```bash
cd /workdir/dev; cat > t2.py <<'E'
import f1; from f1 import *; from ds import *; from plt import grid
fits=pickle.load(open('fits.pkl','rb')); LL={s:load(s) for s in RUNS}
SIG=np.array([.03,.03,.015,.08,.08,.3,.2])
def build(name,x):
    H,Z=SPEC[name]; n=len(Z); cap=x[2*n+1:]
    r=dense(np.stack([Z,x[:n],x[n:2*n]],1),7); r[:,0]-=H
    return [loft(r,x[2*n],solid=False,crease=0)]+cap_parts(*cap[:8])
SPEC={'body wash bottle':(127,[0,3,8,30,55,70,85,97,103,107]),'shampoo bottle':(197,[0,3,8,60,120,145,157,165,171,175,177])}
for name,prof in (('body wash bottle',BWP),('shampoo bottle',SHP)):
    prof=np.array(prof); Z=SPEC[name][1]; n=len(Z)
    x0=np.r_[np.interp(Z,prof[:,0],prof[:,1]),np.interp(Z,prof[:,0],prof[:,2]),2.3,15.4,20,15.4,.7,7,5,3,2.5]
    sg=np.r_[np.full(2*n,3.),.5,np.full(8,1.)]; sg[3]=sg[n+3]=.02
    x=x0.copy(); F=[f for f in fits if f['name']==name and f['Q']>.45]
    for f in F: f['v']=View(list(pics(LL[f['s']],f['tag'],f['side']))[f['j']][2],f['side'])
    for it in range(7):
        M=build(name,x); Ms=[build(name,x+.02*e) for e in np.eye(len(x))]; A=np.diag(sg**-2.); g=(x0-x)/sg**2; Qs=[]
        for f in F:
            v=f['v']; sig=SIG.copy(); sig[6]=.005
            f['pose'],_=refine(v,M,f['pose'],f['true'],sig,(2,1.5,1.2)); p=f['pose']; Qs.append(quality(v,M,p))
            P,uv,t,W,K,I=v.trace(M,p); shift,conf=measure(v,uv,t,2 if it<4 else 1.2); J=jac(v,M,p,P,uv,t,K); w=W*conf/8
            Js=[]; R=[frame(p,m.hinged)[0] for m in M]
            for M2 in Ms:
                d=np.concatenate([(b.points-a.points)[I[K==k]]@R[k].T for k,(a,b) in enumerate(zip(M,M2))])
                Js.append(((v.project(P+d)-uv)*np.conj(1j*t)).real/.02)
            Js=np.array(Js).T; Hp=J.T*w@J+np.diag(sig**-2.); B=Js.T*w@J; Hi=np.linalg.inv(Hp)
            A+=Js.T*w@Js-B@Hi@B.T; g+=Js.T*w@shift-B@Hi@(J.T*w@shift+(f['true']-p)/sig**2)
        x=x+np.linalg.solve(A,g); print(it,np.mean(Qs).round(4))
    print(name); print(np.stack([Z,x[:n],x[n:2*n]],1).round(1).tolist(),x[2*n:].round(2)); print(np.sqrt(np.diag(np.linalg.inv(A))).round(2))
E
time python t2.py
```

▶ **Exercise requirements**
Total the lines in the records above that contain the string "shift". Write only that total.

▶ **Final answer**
2